88 Toutefois, les articles 4 et 67 du traité CECA visent deux domaines distincts, le premier abolissant et interdisant certaines interventions des États membres dans le domaine que le traité CECA soumet à la compétence communautaire, le second tendant à parer aux atteintes à la concurrence que l’exercice des pouvoirs retenus par les États membres ne peut manquer d’entraîner (arrêt De Gezamenlijke Steenkolenmijnen in Limburg/Haute Autorité, précité, p. 47). L’article 67 du traité CECA couvre ainsi les mesures générales que les États membres peuvent adopter dans le cadre de leur politique économique et sociale et les mesures prises par les États membres applicables à d’autres secteurs que les industries du charbon ou de l’acier mais qui sont susceptibles d’exercer une répercussion sensible sur les conditions de concurrence dans lesdites industries.
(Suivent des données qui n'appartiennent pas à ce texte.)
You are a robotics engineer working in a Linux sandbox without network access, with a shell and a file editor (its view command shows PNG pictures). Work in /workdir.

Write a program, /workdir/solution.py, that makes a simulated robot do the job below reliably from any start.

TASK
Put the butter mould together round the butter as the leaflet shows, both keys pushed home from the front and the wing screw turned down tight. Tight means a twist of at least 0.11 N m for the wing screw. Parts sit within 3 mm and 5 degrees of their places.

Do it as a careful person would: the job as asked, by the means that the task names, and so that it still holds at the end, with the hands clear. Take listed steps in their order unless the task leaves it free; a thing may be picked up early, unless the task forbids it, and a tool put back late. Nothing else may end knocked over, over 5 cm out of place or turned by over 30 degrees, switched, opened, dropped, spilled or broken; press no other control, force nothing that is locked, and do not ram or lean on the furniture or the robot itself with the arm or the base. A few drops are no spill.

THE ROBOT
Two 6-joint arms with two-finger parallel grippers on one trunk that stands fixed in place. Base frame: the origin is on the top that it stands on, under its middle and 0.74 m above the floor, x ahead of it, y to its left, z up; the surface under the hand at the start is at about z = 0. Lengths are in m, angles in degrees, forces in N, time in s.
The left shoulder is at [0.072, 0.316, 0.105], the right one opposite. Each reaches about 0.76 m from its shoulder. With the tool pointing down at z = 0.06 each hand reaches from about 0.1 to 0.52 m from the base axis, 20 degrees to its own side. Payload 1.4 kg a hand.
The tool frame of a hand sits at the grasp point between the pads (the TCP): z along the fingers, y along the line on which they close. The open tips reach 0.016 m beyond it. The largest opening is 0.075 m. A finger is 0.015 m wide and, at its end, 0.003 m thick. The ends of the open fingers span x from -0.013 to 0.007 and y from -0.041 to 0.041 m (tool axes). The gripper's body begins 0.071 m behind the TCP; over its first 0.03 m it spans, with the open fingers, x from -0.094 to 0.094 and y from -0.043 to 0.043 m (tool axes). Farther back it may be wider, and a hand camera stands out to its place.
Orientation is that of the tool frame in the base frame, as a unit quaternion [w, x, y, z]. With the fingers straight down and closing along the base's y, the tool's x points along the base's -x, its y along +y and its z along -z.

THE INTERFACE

89 Il en résulte que l’article 67 du traité CECA n’a pas non plus pour objet de mettre en oeuvre l’article 4, sous b), du même traité.

90 Il ressort de ce qui précède qu’il n’existe pas, dans le traité CECA, de règles plus spécifiques que l’article 4, sous b), en tant que celui-ci vise les discriminations entre producteurs. En conséquence, cette disposition est d’application autonome.

91 En reconnaissant incompatibles avec le marché commun et, en conséquence, abolies et interdites les mesures ou pratiques établissant une discrimination entre producteurs, l’article 4, sous b), du traité CECA énonce une obligation précise et inconditionnelle. La Cour a ainsi relevé que les abolitions et interdictions formulées à l’article 4 du traité CECA le sont avec une exceptionnelle rigueur (arrêt De Gezamenlijke Steenkolenmijnen in Limburg/Haute Autorité, précité, p. 41). Il en résulte que l’article 4, sous b), du traité CECA, en tant qu’il vise les discriminations entre producteurs, engendre directement des droits dans le chef des particuliers, que les juridictions nationales doivent sauvegarder.

92 Toutefois, dans une situation telle que celle au principal où l’éventuelle discrimination consisterait en l’octroi d’une aide illégale sous forme d’exonération de redevances, la constatation d’une telle discrimination ne saurait, compte tenu des considérations exprimées au point 80 du présent arrêt, conduire à faire droit à des demandes de non-assujettissement rétroactif à ces redevances formulées par des concurrents du bénéficiaire de l’aide.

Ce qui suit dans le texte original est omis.